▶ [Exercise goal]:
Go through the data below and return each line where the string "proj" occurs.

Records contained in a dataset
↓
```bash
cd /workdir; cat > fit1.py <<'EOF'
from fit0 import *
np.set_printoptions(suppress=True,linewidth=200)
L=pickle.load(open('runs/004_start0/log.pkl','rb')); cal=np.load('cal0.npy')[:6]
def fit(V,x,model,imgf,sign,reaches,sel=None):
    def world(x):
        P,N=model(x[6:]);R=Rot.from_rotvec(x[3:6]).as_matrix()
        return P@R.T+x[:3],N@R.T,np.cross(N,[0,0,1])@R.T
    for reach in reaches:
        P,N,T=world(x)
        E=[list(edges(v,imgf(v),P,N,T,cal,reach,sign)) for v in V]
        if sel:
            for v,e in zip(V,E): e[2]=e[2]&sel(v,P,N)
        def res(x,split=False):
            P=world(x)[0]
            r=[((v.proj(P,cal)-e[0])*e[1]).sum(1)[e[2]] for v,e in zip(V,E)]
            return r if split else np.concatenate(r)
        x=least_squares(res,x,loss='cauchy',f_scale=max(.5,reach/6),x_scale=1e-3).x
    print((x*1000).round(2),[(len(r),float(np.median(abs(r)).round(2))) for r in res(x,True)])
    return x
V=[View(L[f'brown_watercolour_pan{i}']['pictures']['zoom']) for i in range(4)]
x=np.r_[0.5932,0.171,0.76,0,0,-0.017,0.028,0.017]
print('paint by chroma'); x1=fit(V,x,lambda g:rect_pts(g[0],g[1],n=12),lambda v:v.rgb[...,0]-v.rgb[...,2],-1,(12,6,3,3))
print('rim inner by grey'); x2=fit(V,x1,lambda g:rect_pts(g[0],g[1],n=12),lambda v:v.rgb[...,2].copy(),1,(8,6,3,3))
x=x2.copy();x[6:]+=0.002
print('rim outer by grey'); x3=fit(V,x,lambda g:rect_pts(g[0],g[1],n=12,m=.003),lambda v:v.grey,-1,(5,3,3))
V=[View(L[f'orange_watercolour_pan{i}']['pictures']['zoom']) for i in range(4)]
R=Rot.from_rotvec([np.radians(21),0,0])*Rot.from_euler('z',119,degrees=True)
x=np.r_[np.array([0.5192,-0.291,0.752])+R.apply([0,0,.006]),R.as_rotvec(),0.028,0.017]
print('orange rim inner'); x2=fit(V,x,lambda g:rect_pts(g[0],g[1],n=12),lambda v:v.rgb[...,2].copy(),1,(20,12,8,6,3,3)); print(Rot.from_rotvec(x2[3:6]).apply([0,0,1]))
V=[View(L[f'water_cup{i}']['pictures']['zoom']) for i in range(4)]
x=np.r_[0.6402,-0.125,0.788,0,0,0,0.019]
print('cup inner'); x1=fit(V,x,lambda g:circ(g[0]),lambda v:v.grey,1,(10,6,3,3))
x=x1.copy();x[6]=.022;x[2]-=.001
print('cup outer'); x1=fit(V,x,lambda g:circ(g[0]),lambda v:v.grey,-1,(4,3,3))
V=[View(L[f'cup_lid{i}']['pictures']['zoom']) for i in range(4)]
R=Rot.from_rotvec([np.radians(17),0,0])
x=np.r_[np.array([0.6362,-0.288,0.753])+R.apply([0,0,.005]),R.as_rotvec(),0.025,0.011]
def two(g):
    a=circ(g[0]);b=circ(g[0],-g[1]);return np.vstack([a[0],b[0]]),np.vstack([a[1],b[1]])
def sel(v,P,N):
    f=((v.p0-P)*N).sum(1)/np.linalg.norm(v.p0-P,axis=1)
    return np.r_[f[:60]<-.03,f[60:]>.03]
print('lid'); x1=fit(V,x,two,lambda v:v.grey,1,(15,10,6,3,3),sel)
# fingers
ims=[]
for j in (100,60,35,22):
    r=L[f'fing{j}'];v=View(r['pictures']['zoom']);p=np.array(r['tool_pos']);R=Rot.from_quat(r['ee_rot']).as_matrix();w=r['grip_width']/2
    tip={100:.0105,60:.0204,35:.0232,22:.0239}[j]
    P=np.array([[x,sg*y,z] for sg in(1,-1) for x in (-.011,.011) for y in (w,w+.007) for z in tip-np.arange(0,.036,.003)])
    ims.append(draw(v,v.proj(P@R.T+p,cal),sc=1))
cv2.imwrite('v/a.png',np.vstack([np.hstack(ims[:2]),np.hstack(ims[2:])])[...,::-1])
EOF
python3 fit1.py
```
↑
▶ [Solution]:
            r=[((v.proj(P,cal)-e[0])*e[1]).sum(1)[e[2]] for v,e in zip(V,E)]
    ims.append(draw(v,v.proj(P@R.T+p,cal),sc=1))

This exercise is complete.